You don’t need me to reiterate how I feel. You know, in spite of you and even more laughingly, in spite of myself and my own better judgment, that I do in fact, still love you. Very much.
I’ll be there for you on Friday week.
Though you’ll probably find me in the bar. Or alternatively, under it.
Yours,
Dx.

Roughly, Jo shoved away her computer and it was only when she went to the bathroom and took a good look at herself in the mirror that she even realized she’d been crying.

Chapter Twenty-Eight

Lucy.

Between the rest of the meetings all day Saturday about boring money (which she and Andrew just didn’t have) and even more boring property (which they no longer owned), it was just coming up to five in the afternoon before Lucy even managed to get a breather.

She slipped up to the privacy of her room and made two quick calls. The first was to room service, to order something to perk her up a bit and the second was down to Chloe’s office. A woman called Chris with an efficient voice told her Chloe was busy in the dining room at the moment, but that she’d be sure to pass on the message.

‘I know she’s up to her tonsils, but could you tell her I just wanted a quick word with her?’ Lucy asked.

And exactly ten minutes later, with a discreet knock at her door, there was Chloe herself, laden down with the tray from room service that Lucy had ordered.

‘Wow, now that’s what I call above and beyond the call of duty!’ Lucy beamed, genuinely delighted to see her. ‘Thanks so much for coming.’

‘You’re more than welcome,’ Chloe said warmly, carefully placing the tray on an empty desk. ‘I heard you wanted to speak to me. Would you like me to pour some mint tea for you?’

‘Nah, I’ll take care of that. This, you’ll notice, is the new me. No more boozing and making a holy mortifying show of myself from now on. Herbal teas and fitness and well-being, that’s the brand new, reinvented Lucy Belton for you.’

And she meant it too. She was fed up waking up with a pounding head, a rasping throat and a hangover to beat the band. Last night had been bloody mortifying and today had been hell because of it.

Enough was enough.

‘I’m well impressed,’ Chloe laughed, ‘and I only wish I had your self-restraint!’

Bless the woman, Lucy thought fondly to herself, pouring out the tea into a china cup. Only someone as sensitive and diplomatic as Chloe could possibly use the word ‘self-restraint’ in connection with her. Given the way she’d been carrying on lately, anyway.

‘Thing is …’ Lucy said, uncertain of where to bloody well start. ‘Well, first things first. I was dying to talk to you about … well, about what happened last night. God, I made such a complete fool out of myself.
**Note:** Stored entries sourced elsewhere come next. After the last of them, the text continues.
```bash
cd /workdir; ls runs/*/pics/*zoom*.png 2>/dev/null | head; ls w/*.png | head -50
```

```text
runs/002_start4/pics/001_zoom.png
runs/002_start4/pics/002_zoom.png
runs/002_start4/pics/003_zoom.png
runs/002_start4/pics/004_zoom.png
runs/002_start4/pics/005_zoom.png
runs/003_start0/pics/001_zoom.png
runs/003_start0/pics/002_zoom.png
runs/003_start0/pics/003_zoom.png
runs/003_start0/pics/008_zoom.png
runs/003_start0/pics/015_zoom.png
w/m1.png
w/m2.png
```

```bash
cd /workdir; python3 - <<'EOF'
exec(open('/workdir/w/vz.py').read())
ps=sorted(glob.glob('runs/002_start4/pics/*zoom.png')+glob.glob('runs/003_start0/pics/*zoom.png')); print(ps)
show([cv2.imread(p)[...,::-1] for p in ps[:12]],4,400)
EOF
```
How someone didn’t end up smacking me, I’ll never know.’

Chloe said nothing though, just politely stood there, listening. It was one of the things Lucy really liked about her. Not just the girl’s discretion, but the fact that she was a listener. God knows, they were a very rare breed.

‘I can’t tell you how sorry I am,’ she went on. ‘On your very first night and everything – to start acting the maggot like that –’

‘Please, you really don’t have to –’

‘Trust me, it’s more of a penance if I do. But the truth is …’ Lucy sighed, easing herself wearily down onto the bed now, kicking her shoes off and stretching her long legs out. ‘That’s just not the kind of person I am. It’s like – ever since Andrew and I separated, I’ve reverted back to making the same dopey mistakes I did as a teenager and of course then I end up hating myself for it. Drinking like a fish and acting like a stupid, drunk idiot who should know better. I genuinely don’t know what’s come over me. I didn’t used to be like this not so long ago. Back when I was still –’

She broke off here though. Because the end of that sentence was, ‘when I was still with Andrew,’ and that was something she just couldn’t bring herself to articulate.